– Это интересно...
«Ерунда – калоши, не в калошах счастье, – думал пес, – но личность выдающаяся».
– Не угодно ли – калошная стойка. С тысяча девятьсот третьего года я живу в этом доме. И вот в течение времени до апреля тысяча девятьсот семнадцатого года не было ни одного случая – подчеркиваю красным карандашом «ни одного»! – чтобы из нашего парадного внизу, при общей незапертой двери, пропала бы хоть одна пара калош. Заметьте, здесь двенадцать квартир, у меня прием. В апреле семнадцатого года, в один прекрасный день, пропали все калоши, в том числе две пары моих, три палки, пальто и самовар у швейцара. И с тех пор калошная стойка прекратила свое существование. Голубчик! Я не говорю уже о паровом отоплении! Не говорю! Пусть. Раз социальная революция, не нужно топить! Хотя когда-нибудь, если будет свободное время, я займусь исследованием мозга и докажу, что вся эта социальная кутерьма – просто-напросто больной бред... Так я говорю: почему, когда началась вся эта история, все стали ходить в грязных калошах и валенках по мраморной лестнице! Почему калоши до сих пор нужно запирать под замок и еще приставлять к ним солдата, чтобы кто-либо их не стащил? Почему убрали ковер с парадной лестницы? Разве Карл Маркс запрещает держать на лестнице ковры? Где-нибудь у Карла Маркса сказано, что второй подъезд калабуховского дома на Пречистенке следует забить досками и ходить кругом через черный двор? Кому это нужно? Угнетенным неграм? Или португальским рабочим? Почему пролетарий не может оставить свои калоши внизу, а пачкает мрамор?
– Да у него ведь, Филипп Филиппович, и вовсе нет калош... – заикнулся было тяпнутый.
– Нич-чего похожего! – громовым голосом ответил Филипп Филиппович и налил стакан вина. – Гм... Я не признаю ликеров после обеда, они тяжелят и скверно действуют на печень... Ничего подобного! На нем теперь есть калоши, и эти калоши... мои! Это как раз те самые калоши, которые исчезли тринадцатого апреля тысяча девятьсот семнадцатого года. Спрашивается, кто их попер? Я? Не может быть! Буржуй Саблин? (Филипп Филиппович ткнул пальцем в потолок) – смешно даже предположить! Сахарозаводчик Полозов? (Филипп Филиппович указал вбок) – ни в коем случае!

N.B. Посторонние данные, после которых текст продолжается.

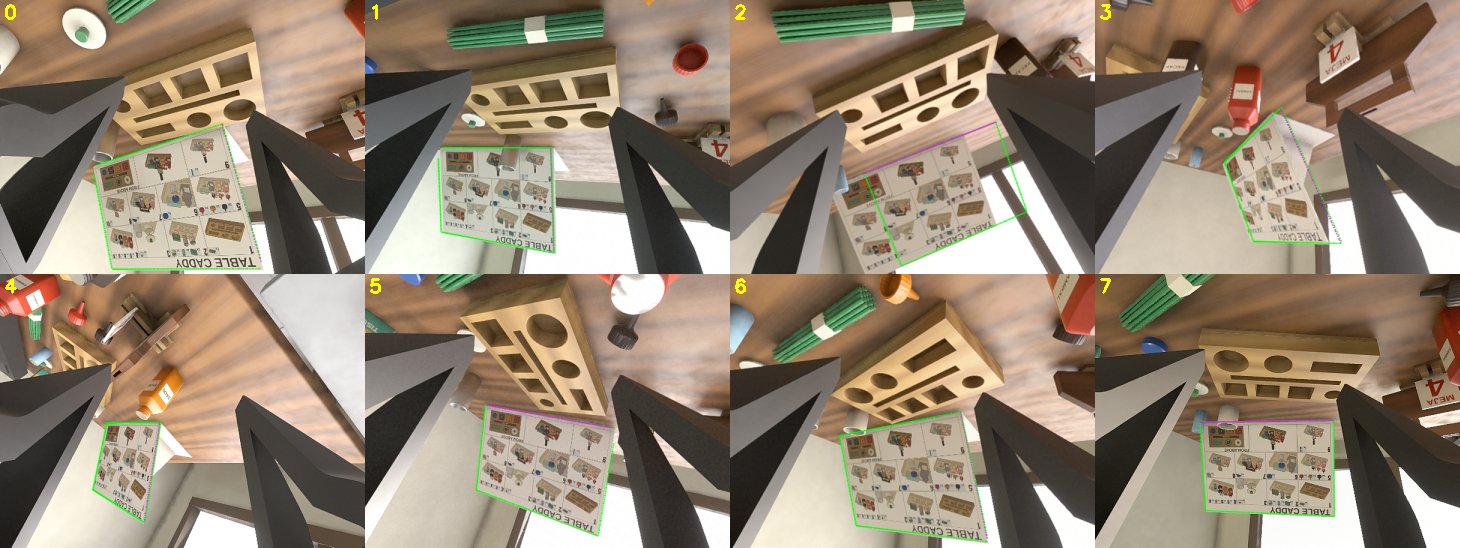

Это сделали вот эти самые певуны! Да-с! Но хоть бы они их снимали на лестнице! (Филипп Филиппович начал багроветь.) На какого черта убрали цветы с площадок? Почему электричество, которое, дай Бог памяти, потухало в течение двадцати лет два раза, в теперешнее время аккуратно гаснет раз в месяц? Доктор Борменталь! Статистика – жестокая вещь. Вам, знакомому с моей последней работой, это известно лучше, чем кому бы то ни было другому!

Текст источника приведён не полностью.